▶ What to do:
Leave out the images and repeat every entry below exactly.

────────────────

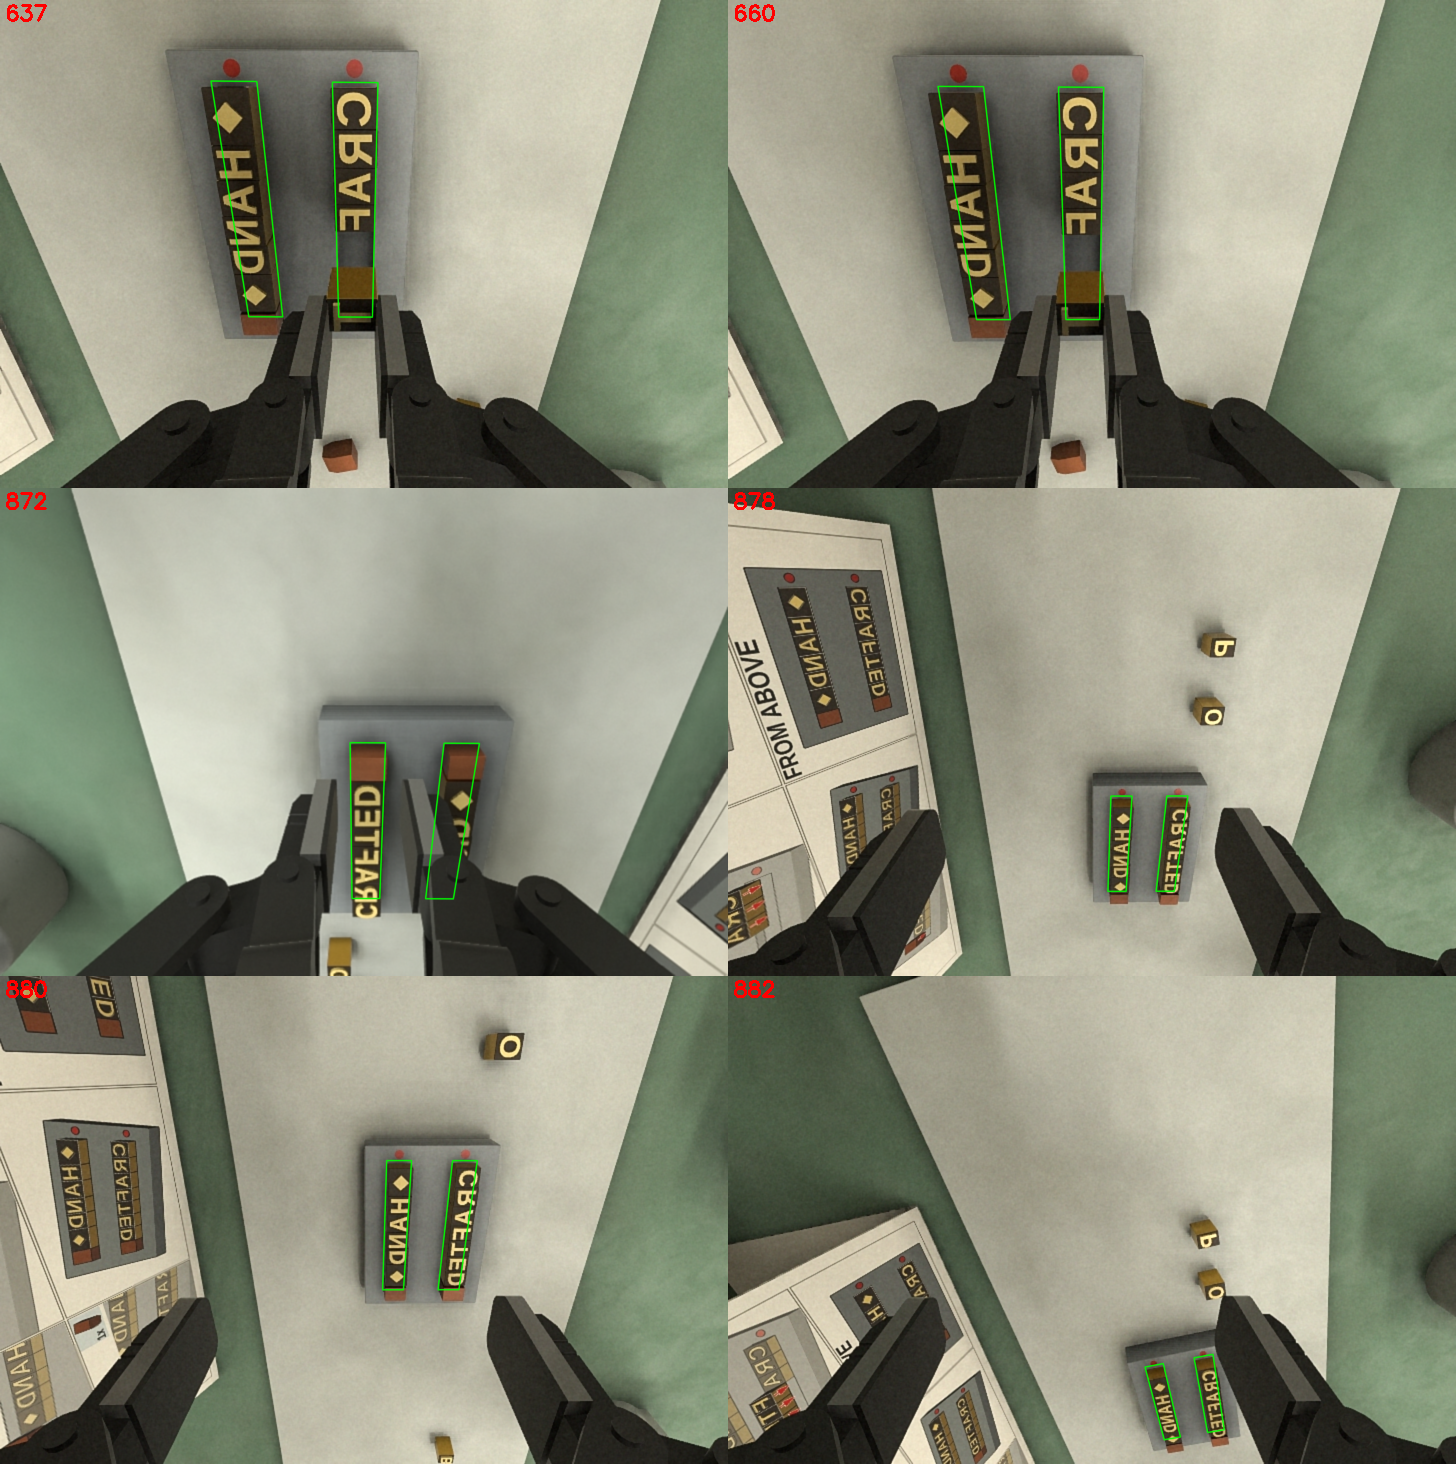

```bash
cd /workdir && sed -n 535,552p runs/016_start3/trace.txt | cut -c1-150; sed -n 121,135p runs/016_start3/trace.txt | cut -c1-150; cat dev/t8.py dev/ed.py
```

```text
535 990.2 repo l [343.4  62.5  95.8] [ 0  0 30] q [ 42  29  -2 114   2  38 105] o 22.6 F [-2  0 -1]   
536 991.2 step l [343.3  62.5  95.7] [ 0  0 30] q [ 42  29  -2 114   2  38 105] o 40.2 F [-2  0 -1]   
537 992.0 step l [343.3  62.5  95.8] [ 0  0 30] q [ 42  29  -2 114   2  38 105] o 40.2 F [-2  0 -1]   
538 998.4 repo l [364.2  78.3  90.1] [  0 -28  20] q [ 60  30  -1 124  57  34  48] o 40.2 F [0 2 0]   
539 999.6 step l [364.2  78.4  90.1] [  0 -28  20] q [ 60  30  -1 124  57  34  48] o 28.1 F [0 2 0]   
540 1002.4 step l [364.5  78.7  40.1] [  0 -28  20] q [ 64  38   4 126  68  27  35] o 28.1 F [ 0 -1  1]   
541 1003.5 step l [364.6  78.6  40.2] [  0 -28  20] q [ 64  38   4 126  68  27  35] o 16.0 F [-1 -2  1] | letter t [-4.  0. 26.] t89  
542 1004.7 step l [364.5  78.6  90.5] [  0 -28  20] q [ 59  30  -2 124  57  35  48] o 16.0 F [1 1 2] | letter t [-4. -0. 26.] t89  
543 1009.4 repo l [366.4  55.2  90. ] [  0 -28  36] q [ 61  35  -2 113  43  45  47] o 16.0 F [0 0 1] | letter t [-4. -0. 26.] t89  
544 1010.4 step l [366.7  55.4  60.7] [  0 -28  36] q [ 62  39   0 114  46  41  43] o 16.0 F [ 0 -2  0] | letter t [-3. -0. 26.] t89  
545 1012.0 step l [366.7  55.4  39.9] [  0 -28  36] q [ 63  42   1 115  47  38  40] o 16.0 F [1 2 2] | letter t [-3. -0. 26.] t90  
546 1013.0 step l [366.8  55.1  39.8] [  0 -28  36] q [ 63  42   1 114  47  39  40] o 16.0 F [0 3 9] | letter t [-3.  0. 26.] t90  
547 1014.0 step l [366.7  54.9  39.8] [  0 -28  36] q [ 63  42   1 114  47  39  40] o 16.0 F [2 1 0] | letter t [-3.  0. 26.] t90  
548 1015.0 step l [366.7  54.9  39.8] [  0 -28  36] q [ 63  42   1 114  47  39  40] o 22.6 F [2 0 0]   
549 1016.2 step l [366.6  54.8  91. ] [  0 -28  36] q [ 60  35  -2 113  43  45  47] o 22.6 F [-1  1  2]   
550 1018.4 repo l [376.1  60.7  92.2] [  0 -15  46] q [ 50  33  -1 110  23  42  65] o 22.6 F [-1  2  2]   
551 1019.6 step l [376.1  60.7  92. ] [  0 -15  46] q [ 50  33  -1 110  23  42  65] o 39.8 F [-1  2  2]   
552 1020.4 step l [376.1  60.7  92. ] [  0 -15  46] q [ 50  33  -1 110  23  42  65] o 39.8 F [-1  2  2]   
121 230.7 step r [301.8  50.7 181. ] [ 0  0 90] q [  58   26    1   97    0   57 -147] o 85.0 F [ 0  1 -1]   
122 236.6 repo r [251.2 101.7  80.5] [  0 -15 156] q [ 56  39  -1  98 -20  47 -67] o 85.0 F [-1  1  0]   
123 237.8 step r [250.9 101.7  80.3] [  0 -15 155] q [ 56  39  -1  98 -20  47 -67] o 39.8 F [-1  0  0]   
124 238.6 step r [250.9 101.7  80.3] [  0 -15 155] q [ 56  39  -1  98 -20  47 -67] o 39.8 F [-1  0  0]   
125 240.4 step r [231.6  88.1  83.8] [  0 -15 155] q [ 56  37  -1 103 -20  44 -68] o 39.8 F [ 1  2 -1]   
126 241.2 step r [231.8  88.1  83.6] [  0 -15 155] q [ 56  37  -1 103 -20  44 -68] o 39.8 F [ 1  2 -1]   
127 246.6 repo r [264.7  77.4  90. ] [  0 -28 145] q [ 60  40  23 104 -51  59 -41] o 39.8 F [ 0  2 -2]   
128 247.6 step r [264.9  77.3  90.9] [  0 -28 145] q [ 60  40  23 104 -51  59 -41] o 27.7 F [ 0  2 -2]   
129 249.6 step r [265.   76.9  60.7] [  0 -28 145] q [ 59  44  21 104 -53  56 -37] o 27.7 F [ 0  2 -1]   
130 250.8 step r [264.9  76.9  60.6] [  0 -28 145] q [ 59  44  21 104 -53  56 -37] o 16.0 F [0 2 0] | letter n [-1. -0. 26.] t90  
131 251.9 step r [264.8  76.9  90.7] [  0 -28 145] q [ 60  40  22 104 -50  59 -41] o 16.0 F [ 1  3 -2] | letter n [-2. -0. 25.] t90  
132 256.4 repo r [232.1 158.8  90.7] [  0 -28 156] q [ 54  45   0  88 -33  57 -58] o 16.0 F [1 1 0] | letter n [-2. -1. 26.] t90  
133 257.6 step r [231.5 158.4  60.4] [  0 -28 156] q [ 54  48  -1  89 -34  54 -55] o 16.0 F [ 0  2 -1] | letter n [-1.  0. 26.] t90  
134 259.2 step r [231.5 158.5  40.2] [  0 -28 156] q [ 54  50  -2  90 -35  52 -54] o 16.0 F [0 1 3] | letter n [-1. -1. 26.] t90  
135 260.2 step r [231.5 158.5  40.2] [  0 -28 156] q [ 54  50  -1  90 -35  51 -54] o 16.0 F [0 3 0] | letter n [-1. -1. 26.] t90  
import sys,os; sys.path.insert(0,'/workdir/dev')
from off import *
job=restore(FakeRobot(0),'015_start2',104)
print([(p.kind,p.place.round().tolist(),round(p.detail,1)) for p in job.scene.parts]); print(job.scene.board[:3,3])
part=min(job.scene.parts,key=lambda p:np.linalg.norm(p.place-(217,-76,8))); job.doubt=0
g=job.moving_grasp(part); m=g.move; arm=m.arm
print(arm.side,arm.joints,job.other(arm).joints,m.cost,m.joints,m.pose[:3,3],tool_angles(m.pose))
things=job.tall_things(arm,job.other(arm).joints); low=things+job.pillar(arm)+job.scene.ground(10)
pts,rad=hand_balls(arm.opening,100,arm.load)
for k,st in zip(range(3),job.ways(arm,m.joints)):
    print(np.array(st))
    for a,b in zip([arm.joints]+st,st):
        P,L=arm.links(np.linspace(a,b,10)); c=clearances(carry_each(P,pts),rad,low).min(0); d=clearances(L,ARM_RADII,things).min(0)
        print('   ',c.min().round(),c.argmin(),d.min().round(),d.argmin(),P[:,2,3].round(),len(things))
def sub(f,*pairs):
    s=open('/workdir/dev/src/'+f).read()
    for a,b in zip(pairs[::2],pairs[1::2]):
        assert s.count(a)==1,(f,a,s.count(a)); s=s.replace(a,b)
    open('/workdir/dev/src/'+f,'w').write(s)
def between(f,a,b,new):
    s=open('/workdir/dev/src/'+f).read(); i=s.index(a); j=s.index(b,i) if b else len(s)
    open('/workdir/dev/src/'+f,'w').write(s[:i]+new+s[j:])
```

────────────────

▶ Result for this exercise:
```bash
cd /workdir && sed -n 535,552p runs/016_start3/trace.txt | cut -c1-150; sed -n 121,135p runs/016_start3/trace.txt | cut -c1-150; cat dev/t8.py dev/ed.py
```

```text
535 990.2 repo l [343.4  62.5  95.8] [ 0  0 30] q [ 42  29  -2 114   2  38 105] o 22.6 F [-2  0 -1]   
536 991.2 step l [343.3  62.5  95.7] [ 0  0 30] q [ 42  29  -2 114   2  38 105] o 40.2 F [-2  0 -1]   
537 992.0 step l [343.3  62.5  95.8] [ 0  0 30] q [ 42  29  -2 114   2  38 105] o 40.2 F [-2  0 -1]   
538 998.4 repo l [364.2  78.3  90.1] [  0 -28  20] q [ 60  30  -1 124  57  34  48] o 40.2 F [0 2 0]   
539 999.6 step l [364.2  78.4  90.1] [  0 -28  20] q [ 60  30  -1 124  57  34  48] o 28.1 F [0 2 0]   
540 1002.4 step l [364.5  78.7  40.1] [  0 -28  20] q [ 64  38   4 126  68  27  35] o 28.1 F [ 0 -1  1]   
541 1003.5 step l [364.6  78.6  40.2] [  0 -28  20] q [ 64  38   4 126  68  27  35] o 16.0 F [-1 -2  1] | letter t [-4.  0. 26.] t89  
542 1004.7 step l [364.5  78.6  90.5] [  0 -28  20] q [ 59  30  -2 124  57  35  48] o 16.0 F [1 1 2] | letter t [-4. -0. 26.] t89  
543 1009.4 repo l [366.4  55.2  90. ] [  0 -28  36] q [ 61  35  -2 113  43  45  47] o 16.0 F [0 0 1] | letter t [-4. -0. 26.] t89  
544 1010.4 step l [366.7  55.4  60.7] [  0 -28  36] q [ 62  39   0 114  46  41  43] o 16.0 F [ 0 -2  0] | letter t [-3. -0. 26.] t89  
545 1012.0 step l [366.7  55.4  39.9] [  0 -28  36] q [ 63  42   1 115  47  38  40] o 16.0 F [1 2 2] | letter t [-3. -0. 26.] t90  
546 1013.0 step l [366.8  55.1  39.8] [  0 -28  36] q [ 63  42   1 114  47  39  40] o 16.0 F [0 3 9] | letter t [-3.  0. 26.] t90  
547 1014.0 step l [366.7  54.9  39.8] [  0 -28  36] q [ 63  42   1 114  47  39  40] o 16.0 F [2 1 0] | letter t [-3.  0. 26.] t90  
548 1015.0 step l [366.7  54.9  39.8] [  0 -28  36] q [ 63  42   1 114  47  39  40] o 22.6 F [2 0 0]   
549 1016.2 step l [366.6  54.8  91. ] [  0 -28  36] q [ 60  35  -2 113  43  45  47] o 22.6 F [-1  1  2]   
550 1018.4 repo l [376.1  60.7  92.2] [  0 -15  46] q [ 50  33  -1 110  23  42  65] o 22.6 F [-1  2  2]   
551 1019.6 step l [376.1  60.7  92. ] [  0 -15  46] q [ 50  33  -1 110  23  42  65] o 39.8 F [-1  2  2]   
552 1020.4 step l [376.1  60.7  92. ] [  0 -15  46] q [ 50  33  -1 110  23  42  65] o 39.8 F [-1  2  2]   
121 230.7 step r [301.8  50.7 181. ] [ 0  0 90] q [  58   26    1   97    0   57 -147] o 85.0 F [ 0  1 -1]   
122 236.6 repo r [251.2 101.7  80.5] [  0 -15 156] q [ 56  39  -1  98 -20  47 -67] o 85.0 F [-1  1  0]   
123 237.8 step r [250.9 101.7  80.3] [  0 -15 155] q [ 56  39  -1  98 -20  47 -67] o 39.8 F [-1  0  0]   
124 238.6 step r [250.9 101.7  80.3] [  0 -15 155] q [ 56  39  -1  98 -20  47 -67] o 39.8 F [-1  0  0]   
125 240.4 step r [231.6  88.1  83.8] [  0 -15 155] q [ 56  37  -1 103 -20  44 -68] o 39.8 F [ 1  2 -1]   
126 241.2 step r [231.8  88.1  83.6] [  0 -15 155] q [ 56  37  -1 103 -20  44 -68] o 39.8 F [ 1  2 -1]   
127 246.6 repo r [264.7  77.4  90. ] [  0 -28 145] q [ 60  40  23 104 -51  59 -41] o 39.8 F [ 0  2 -2]   
128 247.6 step r [264.9  77.3  90.9] [  0 -28 145] q [ 60  40  23 104 -51  59 -41] o 27.7 F [ 0  2 -2]   
129 249.6 step r [265.   76.9  60.7] [  0 -28 145] q [ 59  44  21 104 -53  56 -37] o 27.7 F [ 0  2 -1]   
130 250.8 step r [264.9  76.9  60.6] [  0 -28 145] q [ 59  44  21 104 -53  56 -37] o 16.0 F [0 2 0] | letter n [-1. -0. 26.] t90  
131 251.9 step r [264.8  76.9  90.7] [  0 -28 145] q [ 60  40  22 104 -50  59 -41] o 16.0 F [ 1  3 -2] | letter n [-2. -0. 25.] t90  
132 256.4 repo r [232.1 158.8  90.7] [  0 -28 156] q [ 54  45   0  88 -33  57 -58] o 16.0 F [1 1 0] | letter n [-2. -1. 26.] t90  
133 257.6 step r [231.5 158.4  60.4] [  0 -28 156] q [ 54  48  -1  89 -34  54 -55] o 16.0 F [ 0  2 -1] | letter n [-1.  0. 26.] t90  
134 259.2 step r [231.5 158.5  40.2] [  0 -28 156] q [ 54  50  -2  90 -35  52 -54] o 16.0 F [0 1 3] | letter n [-1. -1. 26.] t90  
135 260.2 step r [231.5 158.5  40.2] [  0 -28 156] q [ 54  50  -1  90 -35  51 -54] o 16.0 F [0 3 0] | letter n [-1. -1. 26.] t90  
import sys,os; sys.path.insert(0,'/workdir/dev')
from off import *
job=restore(FakeRobot(0),'015_start2',104)
print([(p.kind,p.place.round().tolist(),round(p.detail,1)) for p in job.scene.parts]); print(job.scene.board[:3,3])
part=min(job.scene.parts,key=lambda p:np.linalg.norm(p.place-(217,-76,8))); job.doubt=0
g=job.moving_grasp(part); m=g.move; arm=m.arm
print(arm.side,arm.joints,job.other(arm).joints,m.cost,m.joints,m.pose[:3,3],tool_angles(m.pose))
things=job.tall_things(arm,job.other(arm).joints); low=things+job.pillar(arm)+job.scene.ground(10)
pts,rad=hand_balls(arm.opening,100,arm.load)
for k,st in zip(range(3),job.ways(arm,m.joints)):
    print(np.array(st))
    for a,b in zip([arm.joints]+st,st):
        P,L=arm.links(np.linspace(a,b,10)); c=clearances(carry_each(P,pts),rad,low).min(0); d=clearances(L,ARM_RADII,things).min(0)
        print('   ',c.min().round(),c.argmin(),d.min().round(),d.argmin(),P[:,2,3].round(),len(things))
def sub(f,*pairs):
    s=open('/workdir/dev/src/'+f).read()
    for a,b in zip(pairs[::2],pairs[1::2]):
        assert s.count(a)==1,(f,a,s.count(a)); s=s.replace(a,b)
    open('/workdir/dev/src/'+f,'w').write(s)
def between(f,a,b,new):
    s=open('/workdir/dev/src/'+f).read(); i=s.index(a); j=s.index(b,i) if b else len(s)
    open('/workdir/dev/src/'+f,'w').write(s[:i]+new+s[j:])
```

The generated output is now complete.